I have a theory that glamourous women like to receive presents that suggest that they are secretly a bit of an intellectual: remember that that photo of Marilyn Monroe reading Heidigger (or whatever) with her specs perched on the end of her nose? Conversely a blue-stocking such as myself doesn’t want to appreciated purely for her towering intellect. So when it was my birthday last week, I very much appreciated Chanel No 5 from my husband, an elegant cardigan in a delicious shade of chocolate brown from my grown-up daughter, and a very pretty necklace from my son and daughter-in-law. However, my theory is somewhat exploded by the fact that I love to receive books as well (and as I recall, Marilyn wasn’t averse to a spot of Chanel No 5 either). So thank you to my old friend, Jonathan, for Richard Holmes’s THE AGE OF WONDER. which I have had my eye on ever since I read the excellent reviews, and to my writing buddy, Sue Hepworth, for E. M Delafield’s THE DIARY OF A PROVINCIAL LADY: a very appropriate choice, for Sue has a good claim to be regarded as the E. M. Delafield de nos jours. Check out out her wonderfully funny novels and her blog.

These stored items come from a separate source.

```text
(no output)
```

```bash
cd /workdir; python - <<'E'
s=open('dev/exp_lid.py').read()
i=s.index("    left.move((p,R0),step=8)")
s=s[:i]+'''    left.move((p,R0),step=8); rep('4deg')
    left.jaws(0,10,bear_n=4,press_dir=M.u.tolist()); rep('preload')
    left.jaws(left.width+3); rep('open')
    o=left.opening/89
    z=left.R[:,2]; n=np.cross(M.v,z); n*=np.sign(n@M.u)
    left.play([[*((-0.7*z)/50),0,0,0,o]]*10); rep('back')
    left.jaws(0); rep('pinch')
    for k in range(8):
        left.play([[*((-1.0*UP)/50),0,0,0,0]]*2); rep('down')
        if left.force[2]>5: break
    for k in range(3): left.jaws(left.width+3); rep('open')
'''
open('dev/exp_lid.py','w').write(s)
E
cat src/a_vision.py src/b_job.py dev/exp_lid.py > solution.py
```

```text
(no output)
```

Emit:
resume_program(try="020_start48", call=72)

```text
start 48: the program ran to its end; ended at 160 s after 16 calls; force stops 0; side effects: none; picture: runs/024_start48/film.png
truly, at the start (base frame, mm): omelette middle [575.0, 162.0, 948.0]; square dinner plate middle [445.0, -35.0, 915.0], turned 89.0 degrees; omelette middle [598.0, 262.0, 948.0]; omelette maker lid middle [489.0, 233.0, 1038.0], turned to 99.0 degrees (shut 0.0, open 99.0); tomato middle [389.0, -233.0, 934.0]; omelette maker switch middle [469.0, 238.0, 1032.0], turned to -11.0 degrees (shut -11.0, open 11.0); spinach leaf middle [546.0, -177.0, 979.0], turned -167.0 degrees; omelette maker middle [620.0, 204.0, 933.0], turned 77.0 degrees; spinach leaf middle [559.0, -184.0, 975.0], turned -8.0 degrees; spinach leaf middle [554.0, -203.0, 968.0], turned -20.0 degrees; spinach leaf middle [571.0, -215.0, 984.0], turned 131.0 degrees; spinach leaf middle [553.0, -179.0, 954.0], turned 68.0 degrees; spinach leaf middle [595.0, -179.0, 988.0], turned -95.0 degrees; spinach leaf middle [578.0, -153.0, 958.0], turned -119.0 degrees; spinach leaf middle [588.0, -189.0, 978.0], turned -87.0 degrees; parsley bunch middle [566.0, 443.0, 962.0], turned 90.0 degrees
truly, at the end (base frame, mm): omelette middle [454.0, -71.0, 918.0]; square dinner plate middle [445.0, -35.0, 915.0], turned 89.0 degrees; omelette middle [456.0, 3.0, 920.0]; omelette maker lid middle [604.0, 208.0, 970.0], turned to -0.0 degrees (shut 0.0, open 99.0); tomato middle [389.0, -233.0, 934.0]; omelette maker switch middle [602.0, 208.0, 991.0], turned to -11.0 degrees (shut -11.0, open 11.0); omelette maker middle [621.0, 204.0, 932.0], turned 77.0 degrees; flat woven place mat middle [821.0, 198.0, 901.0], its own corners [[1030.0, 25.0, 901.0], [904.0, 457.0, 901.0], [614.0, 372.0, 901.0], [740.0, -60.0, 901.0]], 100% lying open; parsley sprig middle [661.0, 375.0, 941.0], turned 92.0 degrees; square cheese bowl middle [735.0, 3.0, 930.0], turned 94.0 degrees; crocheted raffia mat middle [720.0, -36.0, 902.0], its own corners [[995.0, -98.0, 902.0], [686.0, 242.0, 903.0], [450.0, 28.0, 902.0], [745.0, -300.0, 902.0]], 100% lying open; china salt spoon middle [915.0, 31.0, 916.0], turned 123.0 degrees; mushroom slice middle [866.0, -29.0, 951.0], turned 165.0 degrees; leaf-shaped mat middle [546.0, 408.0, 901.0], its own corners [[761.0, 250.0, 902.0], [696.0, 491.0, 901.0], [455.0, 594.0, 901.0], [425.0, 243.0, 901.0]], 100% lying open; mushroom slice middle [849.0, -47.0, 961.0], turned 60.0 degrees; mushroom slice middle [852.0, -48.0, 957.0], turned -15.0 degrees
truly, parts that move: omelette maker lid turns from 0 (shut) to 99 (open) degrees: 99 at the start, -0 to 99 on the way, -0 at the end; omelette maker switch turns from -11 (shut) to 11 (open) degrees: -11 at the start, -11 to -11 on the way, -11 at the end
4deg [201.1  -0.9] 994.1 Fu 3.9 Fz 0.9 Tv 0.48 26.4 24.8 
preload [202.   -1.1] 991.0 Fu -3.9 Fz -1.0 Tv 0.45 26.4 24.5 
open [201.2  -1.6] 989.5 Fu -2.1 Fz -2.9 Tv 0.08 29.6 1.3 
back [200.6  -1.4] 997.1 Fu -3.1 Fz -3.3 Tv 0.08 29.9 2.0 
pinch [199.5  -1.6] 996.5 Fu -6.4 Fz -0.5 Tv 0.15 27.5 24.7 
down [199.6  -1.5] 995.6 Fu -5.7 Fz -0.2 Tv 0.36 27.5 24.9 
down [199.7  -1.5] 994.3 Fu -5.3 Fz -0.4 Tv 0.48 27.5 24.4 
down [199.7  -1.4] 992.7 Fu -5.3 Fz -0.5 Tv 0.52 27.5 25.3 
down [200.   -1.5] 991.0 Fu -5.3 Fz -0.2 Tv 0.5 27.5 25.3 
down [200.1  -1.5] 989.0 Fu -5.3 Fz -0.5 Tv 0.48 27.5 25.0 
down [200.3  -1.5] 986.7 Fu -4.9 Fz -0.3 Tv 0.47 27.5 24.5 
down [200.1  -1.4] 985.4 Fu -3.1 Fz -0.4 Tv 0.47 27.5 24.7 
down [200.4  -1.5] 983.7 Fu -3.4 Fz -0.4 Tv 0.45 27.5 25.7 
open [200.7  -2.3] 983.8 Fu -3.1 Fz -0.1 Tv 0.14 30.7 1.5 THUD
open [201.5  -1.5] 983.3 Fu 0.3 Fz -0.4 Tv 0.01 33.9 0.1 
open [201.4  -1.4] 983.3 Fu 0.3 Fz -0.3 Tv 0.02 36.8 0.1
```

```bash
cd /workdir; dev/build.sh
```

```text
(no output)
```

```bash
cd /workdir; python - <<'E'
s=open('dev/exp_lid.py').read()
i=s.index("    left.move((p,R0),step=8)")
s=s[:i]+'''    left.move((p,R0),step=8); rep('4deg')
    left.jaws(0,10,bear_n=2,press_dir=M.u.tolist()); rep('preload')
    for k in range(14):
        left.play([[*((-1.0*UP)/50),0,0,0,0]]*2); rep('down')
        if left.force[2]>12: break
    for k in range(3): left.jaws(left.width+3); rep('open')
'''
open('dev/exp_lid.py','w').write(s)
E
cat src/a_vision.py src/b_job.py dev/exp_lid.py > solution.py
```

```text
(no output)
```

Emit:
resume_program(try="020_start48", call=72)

A very merry Christmas and a Happy New Year to anyone who reads this. I’m off now to listen to Elvis’s Christmas Album while I finish wrapping my presents.
My mother loved classic crime fiction, especially by American writers: John MacDonald, Robert B. Parker, and less well known, the novels of Elizabeth Linington. Linington wrote a truly stupendous number of books, under a variety of names: Anne Blaisdell, Dell Shannon, Lesley Egan. They are all set in Los Angeles, mostly in the sixties and seventies, and in some respects do show their age. The sexism and racism of those days are reflected in her books. Still at her best, she is skillful, highly inventive, and very readable: the detectives work on several cases simultaneously and into these she weaves the private lives of the policemen, whom we follow from novel to novel as they fall in love, get married, have children, become middle-aged . . .
I think the Dell Shannon books, which feature the Kipling-reading, cat-loving Lieutenant Luis Mendoza, are the best. My mother’s copies were battered paperbacks published by Bantam and or Keyhole Crime, or ex-library books picked up in book marts or in charity bookshops. A few years ago, as a Christmas present, I used wonderful Abe.books to track down the ones she hadn’t got.
On the first trip I paid to my mother’s flat to start sorting things out last spring, I packed up her Dell Shannon novels and brought them home. As I sit here typing I can turn my head and see them on my book shelf. It’s a comfort.
I’ve been reading Simenon’s Maigret novels. In some cases it’s re-reading, but it doesn’t matter. I don’t read them for the plots, which are slender and not very memorable. No, I read them for the character of Maigret and the opportunity to spend a little time on the streets of Paris. Julian Symons describes Maigret as ‘one of the most completely realised characters in all modern fiction.’ I agree. Maigret isn’t a maverick detective, he’s not an alcoholic loner. He’s real, he’s solid and he’s bourgeois. He is happily married to Madame Maigret, another of the most appealing characters in fiction. Not that we are told a lot about this marriage, but the way Madame Maigret appears on the fringes, playing a greater or lesser part, is one of the pleasures of the novels.
I’ve been wondering why the novels are so good: they are short and spare, almost minimalist, but every detail counts. Simenon is particularly good at describing the weather and has a marvellous sense of place. Occasionally Maigret leaves Paris to pursue a case in some other part of France, or even once in England, where he is disconcerted by the Mr Pyke, his punctilious English counterpart, but for my money the best novels are set in the capital. It is like slipping into a warm bath to open the pages and find myself following Maigret as he tracks some criminal through the streets of Paris, stopping now and then for a glass of beer or white wine and his favourite andouillette. I once ordered this in Rouen in homage and it turned out to be an earthy and pungent tripe sausage. Salut!